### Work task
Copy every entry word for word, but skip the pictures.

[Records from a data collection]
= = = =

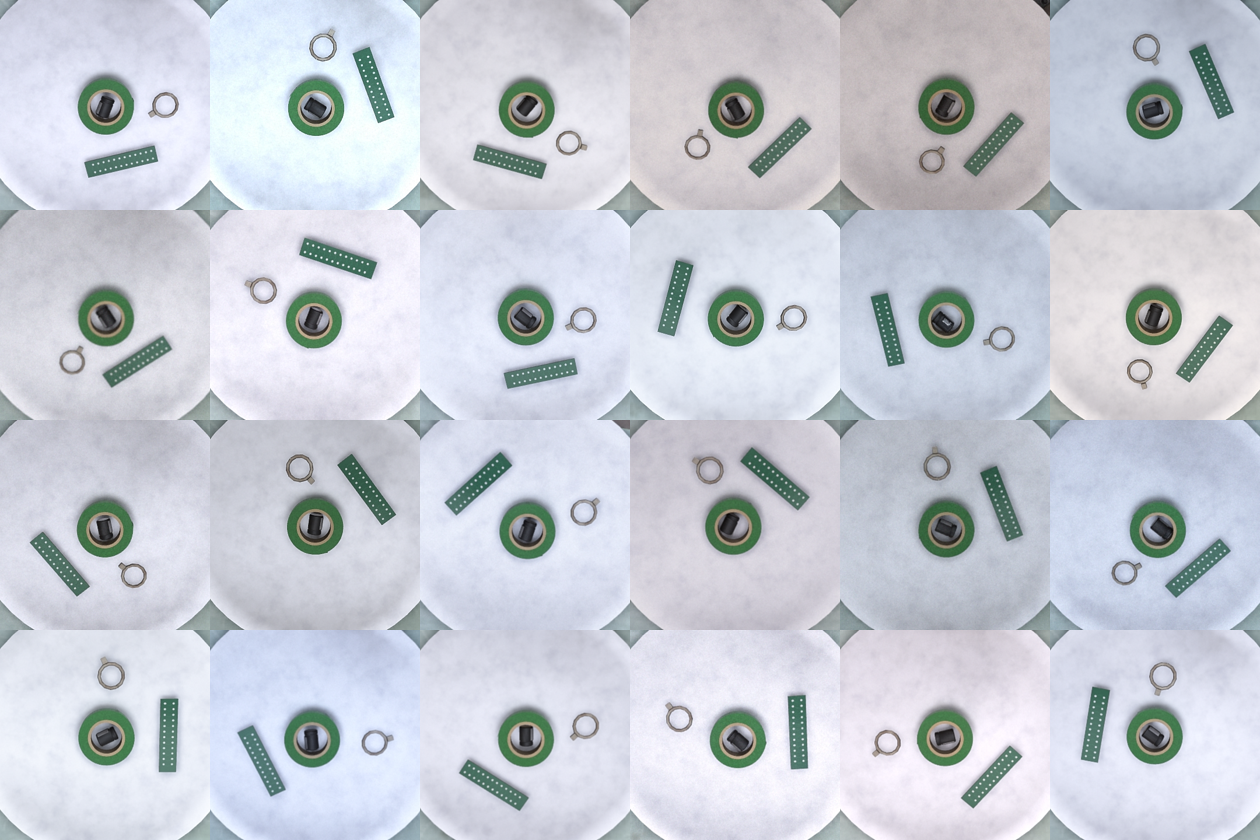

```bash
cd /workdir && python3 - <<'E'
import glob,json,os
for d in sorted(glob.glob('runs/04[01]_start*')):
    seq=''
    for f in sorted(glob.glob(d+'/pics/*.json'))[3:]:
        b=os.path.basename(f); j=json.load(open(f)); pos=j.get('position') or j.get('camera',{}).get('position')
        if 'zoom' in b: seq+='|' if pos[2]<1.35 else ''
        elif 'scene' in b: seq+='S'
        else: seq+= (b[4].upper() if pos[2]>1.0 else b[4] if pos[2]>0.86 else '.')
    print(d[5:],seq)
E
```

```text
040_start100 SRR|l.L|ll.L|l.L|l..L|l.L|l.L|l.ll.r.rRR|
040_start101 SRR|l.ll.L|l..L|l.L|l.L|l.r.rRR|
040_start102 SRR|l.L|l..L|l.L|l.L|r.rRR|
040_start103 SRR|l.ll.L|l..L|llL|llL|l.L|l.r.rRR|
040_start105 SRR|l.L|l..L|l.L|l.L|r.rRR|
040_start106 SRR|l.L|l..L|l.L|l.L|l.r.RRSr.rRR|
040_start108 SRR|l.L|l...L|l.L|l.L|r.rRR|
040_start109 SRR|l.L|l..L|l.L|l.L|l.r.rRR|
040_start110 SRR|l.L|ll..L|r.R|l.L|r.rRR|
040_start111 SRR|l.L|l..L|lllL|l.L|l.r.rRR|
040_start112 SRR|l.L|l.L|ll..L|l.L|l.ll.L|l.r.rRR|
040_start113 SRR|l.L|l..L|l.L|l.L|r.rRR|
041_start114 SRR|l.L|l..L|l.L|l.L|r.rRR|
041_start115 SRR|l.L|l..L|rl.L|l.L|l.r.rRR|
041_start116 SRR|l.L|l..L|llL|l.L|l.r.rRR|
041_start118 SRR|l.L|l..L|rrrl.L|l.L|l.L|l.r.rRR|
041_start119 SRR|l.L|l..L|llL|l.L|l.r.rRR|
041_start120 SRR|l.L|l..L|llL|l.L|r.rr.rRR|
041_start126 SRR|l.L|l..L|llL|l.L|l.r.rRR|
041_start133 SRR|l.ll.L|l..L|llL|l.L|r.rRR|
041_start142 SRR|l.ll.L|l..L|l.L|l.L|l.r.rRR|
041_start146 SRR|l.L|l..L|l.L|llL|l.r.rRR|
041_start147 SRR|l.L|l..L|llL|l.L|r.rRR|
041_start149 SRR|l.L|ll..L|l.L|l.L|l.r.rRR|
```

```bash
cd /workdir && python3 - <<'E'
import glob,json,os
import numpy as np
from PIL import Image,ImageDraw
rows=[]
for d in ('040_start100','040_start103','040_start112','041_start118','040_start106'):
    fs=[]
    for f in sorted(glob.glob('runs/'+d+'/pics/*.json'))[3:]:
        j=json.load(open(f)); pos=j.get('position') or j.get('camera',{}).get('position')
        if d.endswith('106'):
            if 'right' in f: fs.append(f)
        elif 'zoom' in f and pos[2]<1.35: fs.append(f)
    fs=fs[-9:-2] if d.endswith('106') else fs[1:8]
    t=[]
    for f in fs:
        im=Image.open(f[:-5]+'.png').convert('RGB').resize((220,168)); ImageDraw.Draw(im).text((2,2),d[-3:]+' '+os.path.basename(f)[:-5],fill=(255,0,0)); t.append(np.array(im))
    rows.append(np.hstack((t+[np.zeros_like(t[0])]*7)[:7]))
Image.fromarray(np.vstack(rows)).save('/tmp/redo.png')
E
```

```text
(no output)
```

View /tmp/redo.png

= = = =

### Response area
```bash
cd /workdir && python3 - <<'E'
import glob,json,os
for d in sorted(glob.glob('runs/04[01]_start*')):
    seq=''
    for f in sorted(glob.glob(d+'/pics/*.json'))[3:]:
        b=os.path.basename(f); j=json.load(open(f)); pos=j.get('position') or j.get('camera',{}).get('position')
        if 'zoom' in b: seq+='|' if pos[2]<1.35 else ''
        elif 'scene' in b: seq+='S'
        else: seq+= (b[4].upper() if pos[2]>1.0 else b[4] if pos[2]>0.86 else '.')
    print(d[5:],seq)
E
```

```text
040_start100 SRR|l.L|ll.L|l.L|l..L|l.L|l.L|l.ll.r.rRR|
040_start101 SRR|l.ll.L|l..L|l.L|l.L|l.r.rRR|
040_start102 SRR|l.L|l..L|l.L|l.L|r.rRR|
040_start103 SRR|l.ll.L|l..L|llL|llL|l.L|l.r.rRR|
040_start105 SRR|l.L|l..L|l.L|l.L|r.rRR|
040_start106 SRR|l.L|l..L|l.L|l.L|l.r.RRSr.rRR|
040_start108 SRR|l.L|l...L|l.L|l.L|r.rRR|
040_start109 SRR|l.L|l..L|l.L|l.L|l.r.rRR|
040_start110 SRR|l.L|ll..L|r.R|l.L|r.rRR|
040_start111 SRR|l.L|l..L|lllL|l.L|l.r.rRR|
040_start112 SRR|l.L|l.L|ll..L|l.L|l.ll.L|l.r.rRR|
040_start113 SRR|l.L|l..L|l.L|l.L|r.rRR|
041_start114 SRR|l.L|l..L|l.L|l.L|r.rRR|
041_start115 SRR|l.L|l..L|rl.L|l.L|l.r.rRR|
041_start116 SRR|l.L|l..L|llL|l.L|l.r.rRR|
041_start118 SRR|l.L|l..L|rrrl.L|l.L|l.L|l.r.rRR|
041_start119 SRR|l.L|l..L|llL|l.L|l.r.rRR|
041_start120 SRR|l.L|l..L|llL|l.L|r.rr.rRR|
041_start126 SRR|l.L|l..L|llL|l.L|l.r.rRR|
041_start133 SRR|l.ll.L|l..L|llL|l.L|r.rRR|
041_start142 SRR|l.ll.L|l..L|l.L|l.L|l.r.rRR|
041_start146 SRR|l.L|l..L|l.L|llL|l.r.rRR|
041_start147 SRR|l.L|l..L|llL|l.L|r.rRR|
041_start149 SRR|l.L|ll..L|l.L|l.L|l.r.rRR|
```

```bash
cd /workdir && python3 - <<'E'
import glob,json,os
import numpy as np
from PIL import Image,ImageDraw
rows=[]
for d in ('040_start100','040_start103','040_start112','041_start118','040_start106'):
    fs=[]
    for f in sorted(glob.glob('runs/'+d+'/pics/*.json'))[3:]:
        j=json.load(open(f)); pos=j.get('position') or j.get('camera',{}).get('position')
        if d.endswith('106'):
            if 'right' in f: fs.append(f)
        elif 'zoom' in f and pos[2]<1.35: fs.append(f)
    fs=fs[-9:-2] if d.endswith('106') else fs[1:8]
    t=[]
    for f in fs:
        im=Image.open(f[:-5]+'.png').convert('RGB').resize((220,168)); ImageDraw.Draw(im).text((2,2),d[-3:]+' '+os.path.basename(f)[:-5],fill=(255,0,0)); t.append(np.array(im))
    rows.append(np.hstack((t+[np.zeros_like(t[0])]*7)[:7]))
Image.fromarray(np.vstack(rows)).save('/tmp/redo.png')
E
```

```text
(no output)
```

View /tmp/redo.png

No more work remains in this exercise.